An unconventional sustainability initiative revolutionizes waste sorting in student dorms

October 31, 2022

Sustainability students explain the new trash bin system

At first glance, it may seem like a strange sustainability initiative to increase the size of waste bins in the student dorms at UC Berkeley, but a successful pilot program has recently proven otherwise. 

Proper waste sorting has been an ongoing issue that Berkeley has been trying to tackle. Last year, Grace Martin, a recent 2021 graduate, performed waste audits at one of the campus dorms as research for her thesis on whether an educational intervention would have an impact on students’ waste sorting habits. Martin’s research revealed there were no significant changes in sorting after the implementation of an education program. The results signaled there were other barriers residents were facing. 

“[This] really lit a flame under my department to look at the infrastructure in which we are providing students opportunities on how to sort their waste,” explains Sustainability Coordinator Samantha Lubow. 

Lubow realized that it was not a lack of awareness but an inconvenience that was preventing students from participating in proper waste sorting.

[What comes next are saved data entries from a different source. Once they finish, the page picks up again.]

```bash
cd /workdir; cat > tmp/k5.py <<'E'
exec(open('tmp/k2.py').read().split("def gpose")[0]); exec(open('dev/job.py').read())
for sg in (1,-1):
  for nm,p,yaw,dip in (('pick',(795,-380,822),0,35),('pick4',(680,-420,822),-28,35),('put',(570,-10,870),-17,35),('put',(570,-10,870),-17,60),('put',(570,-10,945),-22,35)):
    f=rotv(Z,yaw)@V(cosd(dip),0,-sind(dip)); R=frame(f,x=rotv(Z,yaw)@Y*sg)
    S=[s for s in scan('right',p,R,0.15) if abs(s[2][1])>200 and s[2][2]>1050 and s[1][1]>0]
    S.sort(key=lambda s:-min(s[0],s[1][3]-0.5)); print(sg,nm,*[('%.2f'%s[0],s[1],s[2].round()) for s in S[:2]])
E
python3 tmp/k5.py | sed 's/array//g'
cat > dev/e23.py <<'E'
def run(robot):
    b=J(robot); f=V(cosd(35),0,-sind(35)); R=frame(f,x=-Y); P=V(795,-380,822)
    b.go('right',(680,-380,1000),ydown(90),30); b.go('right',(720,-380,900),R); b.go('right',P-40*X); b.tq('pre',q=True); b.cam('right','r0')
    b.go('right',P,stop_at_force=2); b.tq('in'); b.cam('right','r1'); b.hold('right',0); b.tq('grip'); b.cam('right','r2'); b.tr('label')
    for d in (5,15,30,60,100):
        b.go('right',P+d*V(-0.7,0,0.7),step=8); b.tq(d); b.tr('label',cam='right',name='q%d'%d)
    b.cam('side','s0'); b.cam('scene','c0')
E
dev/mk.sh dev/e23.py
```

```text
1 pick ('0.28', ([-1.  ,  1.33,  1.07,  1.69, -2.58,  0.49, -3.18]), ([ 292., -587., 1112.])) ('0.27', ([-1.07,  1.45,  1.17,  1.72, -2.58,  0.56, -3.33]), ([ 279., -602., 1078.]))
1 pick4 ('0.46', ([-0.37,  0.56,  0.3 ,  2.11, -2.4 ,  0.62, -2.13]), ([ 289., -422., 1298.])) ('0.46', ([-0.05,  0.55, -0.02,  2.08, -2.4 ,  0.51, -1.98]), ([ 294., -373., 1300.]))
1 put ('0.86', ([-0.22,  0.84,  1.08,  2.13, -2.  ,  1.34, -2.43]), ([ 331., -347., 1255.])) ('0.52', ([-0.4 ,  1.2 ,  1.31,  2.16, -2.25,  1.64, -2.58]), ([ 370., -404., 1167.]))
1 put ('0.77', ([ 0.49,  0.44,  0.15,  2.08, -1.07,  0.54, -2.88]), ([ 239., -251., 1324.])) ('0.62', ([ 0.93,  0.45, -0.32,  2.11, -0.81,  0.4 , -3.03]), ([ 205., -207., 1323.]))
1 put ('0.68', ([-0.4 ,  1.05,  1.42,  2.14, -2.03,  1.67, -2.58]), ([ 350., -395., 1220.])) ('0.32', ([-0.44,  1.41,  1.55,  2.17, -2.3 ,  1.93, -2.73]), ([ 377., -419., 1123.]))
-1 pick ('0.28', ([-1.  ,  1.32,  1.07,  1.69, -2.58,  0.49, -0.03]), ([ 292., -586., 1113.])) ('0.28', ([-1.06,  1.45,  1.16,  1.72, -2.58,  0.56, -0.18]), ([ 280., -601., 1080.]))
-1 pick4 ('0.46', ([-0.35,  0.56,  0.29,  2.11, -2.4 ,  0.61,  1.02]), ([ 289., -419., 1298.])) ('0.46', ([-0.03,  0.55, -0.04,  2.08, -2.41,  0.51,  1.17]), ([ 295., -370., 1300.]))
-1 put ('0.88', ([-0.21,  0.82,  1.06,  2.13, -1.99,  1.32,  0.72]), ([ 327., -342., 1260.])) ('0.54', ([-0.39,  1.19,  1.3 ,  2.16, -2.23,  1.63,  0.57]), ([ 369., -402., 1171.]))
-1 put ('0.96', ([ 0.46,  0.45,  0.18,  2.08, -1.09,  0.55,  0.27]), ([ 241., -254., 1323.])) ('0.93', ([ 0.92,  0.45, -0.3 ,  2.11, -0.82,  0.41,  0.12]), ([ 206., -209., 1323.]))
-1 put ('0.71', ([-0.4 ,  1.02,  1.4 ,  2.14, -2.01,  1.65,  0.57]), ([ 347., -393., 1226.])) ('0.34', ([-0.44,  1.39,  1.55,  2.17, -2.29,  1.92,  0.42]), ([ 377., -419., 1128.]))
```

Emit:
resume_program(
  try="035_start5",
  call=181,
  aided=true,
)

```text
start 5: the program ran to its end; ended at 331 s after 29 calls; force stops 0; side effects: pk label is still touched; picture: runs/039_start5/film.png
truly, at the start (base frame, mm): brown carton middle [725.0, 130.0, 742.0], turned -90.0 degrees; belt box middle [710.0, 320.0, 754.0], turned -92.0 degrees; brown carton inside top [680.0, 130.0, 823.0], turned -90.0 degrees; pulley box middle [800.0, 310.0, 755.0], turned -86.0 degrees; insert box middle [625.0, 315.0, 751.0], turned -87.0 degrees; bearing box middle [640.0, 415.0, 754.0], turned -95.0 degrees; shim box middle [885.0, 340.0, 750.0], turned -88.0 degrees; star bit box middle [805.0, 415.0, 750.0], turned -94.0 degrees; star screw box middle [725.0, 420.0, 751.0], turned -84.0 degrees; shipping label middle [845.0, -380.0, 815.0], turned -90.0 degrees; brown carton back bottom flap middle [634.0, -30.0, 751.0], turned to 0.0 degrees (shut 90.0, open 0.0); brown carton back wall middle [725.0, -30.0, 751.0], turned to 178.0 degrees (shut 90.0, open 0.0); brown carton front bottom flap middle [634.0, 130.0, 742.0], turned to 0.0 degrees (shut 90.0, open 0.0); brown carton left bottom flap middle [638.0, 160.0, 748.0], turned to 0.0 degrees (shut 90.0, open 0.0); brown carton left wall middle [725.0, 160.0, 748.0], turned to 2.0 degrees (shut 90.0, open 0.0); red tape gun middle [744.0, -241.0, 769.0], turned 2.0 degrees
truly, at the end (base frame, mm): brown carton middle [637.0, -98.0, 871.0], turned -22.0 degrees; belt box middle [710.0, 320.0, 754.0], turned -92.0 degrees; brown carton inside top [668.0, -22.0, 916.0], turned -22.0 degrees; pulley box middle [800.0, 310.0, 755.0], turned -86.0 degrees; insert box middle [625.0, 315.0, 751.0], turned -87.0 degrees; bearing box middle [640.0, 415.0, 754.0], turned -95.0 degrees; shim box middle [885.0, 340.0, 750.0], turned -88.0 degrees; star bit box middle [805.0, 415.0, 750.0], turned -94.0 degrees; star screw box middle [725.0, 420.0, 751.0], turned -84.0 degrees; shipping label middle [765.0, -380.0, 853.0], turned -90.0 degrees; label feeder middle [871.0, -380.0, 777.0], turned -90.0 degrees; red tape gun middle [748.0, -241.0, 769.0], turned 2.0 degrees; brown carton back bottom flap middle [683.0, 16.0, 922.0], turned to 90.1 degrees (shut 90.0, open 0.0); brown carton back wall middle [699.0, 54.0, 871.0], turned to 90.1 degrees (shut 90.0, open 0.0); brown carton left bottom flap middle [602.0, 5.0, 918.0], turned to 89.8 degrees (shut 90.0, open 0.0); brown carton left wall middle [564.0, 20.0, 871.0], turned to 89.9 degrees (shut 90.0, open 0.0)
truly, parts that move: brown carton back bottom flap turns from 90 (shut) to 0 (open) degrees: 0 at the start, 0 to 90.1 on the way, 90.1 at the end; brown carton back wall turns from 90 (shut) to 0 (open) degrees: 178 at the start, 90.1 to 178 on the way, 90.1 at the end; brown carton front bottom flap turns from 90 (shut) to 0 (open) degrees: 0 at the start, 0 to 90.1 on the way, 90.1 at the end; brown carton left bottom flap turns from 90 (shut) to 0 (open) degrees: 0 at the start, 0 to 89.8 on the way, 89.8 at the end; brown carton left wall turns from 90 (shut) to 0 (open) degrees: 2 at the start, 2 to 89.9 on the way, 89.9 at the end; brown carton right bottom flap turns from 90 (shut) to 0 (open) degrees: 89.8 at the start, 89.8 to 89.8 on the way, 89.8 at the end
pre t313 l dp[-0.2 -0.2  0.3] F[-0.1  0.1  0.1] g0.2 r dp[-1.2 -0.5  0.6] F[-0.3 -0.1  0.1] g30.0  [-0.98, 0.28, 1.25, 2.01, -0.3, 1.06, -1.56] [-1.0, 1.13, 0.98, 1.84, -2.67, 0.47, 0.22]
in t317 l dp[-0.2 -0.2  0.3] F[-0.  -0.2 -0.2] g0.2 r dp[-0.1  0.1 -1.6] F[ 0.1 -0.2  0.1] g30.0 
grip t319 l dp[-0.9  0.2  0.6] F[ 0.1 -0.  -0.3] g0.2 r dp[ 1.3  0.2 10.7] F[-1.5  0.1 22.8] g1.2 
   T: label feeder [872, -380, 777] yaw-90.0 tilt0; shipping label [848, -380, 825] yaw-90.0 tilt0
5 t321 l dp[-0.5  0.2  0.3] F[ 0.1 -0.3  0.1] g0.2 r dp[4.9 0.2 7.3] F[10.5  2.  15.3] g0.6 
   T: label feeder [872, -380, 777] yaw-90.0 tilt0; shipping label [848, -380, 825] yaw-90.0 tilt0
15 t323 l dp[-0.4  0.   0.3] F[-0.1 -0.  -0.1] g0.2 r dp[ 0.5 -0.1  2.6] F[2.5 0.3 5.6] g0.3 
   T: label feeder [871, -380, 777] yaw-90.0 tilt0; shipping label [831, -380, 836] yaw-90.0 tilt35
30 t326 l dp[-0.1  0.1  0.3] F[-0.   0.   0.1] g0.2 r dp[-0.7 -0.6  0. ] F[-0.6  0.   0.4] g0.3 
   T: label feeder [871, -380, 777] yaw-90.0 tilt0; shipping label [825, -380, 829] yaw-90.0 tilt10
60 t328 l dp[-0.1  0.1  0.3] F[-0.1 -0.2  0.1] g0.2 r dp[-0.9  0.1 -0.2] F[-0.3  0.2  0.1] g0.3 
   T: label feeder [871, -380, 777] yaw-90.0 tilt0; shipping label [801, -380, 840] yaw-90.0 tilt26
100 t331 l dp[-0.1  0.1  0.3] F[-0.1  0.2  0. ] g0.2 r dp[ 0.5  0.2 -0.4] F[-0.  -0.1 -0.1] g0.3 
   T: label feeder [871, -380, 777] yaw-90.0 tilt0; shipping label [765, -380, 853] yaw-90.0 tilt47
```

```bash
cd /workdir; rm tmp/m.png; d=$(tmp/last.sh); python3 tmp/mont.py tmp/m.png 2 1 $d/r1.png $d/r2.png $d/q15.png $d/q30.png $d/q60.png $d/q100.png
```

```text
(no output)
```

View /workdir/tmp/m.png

The previous residential waste disposal system consisted of a mixed paper bin with a small landfill section and a separate compost bin for each room. In addition, one important revelation from the study was that students no longer had as much paper to recycle because they now mainly rely on electronic copies.

“What we also noticed, especially after the pandemic, is that takeout containers needed to be able to fit in the bins and the old bins were not large enough,” explains Lubow. “Although we use reusable containers in the dining hall, we can’t deny that students are still going out to eat. Our study showed a bulk of the waste was coming from takeout containers.”

This fall, new bins were placed in all Unit 3 and Beverley Cleary residence rooms as part of the pilot program launched by Lubow’s team. Through support from Pepsi, they were able to purchase 600 new bin sets. The new system eliminates the size limitations from the previous system to help address proper sorting habits so the campus can divert as much waste from landfills as possible. 

The pilot bin set consists of a larger compost, cans and bottles, and garbage bins stacked together in a tier to meet the updated needs of residents. The design not only fits better with the students’ lifestyles but also accommodates for the limited space in dorm rooms. 

The team also created a waste sorting guide that was distributed to residents. The guide provides details on how to properly sort waste. In addition, updated sorting information was provided to students during Golden Bear Orientation. 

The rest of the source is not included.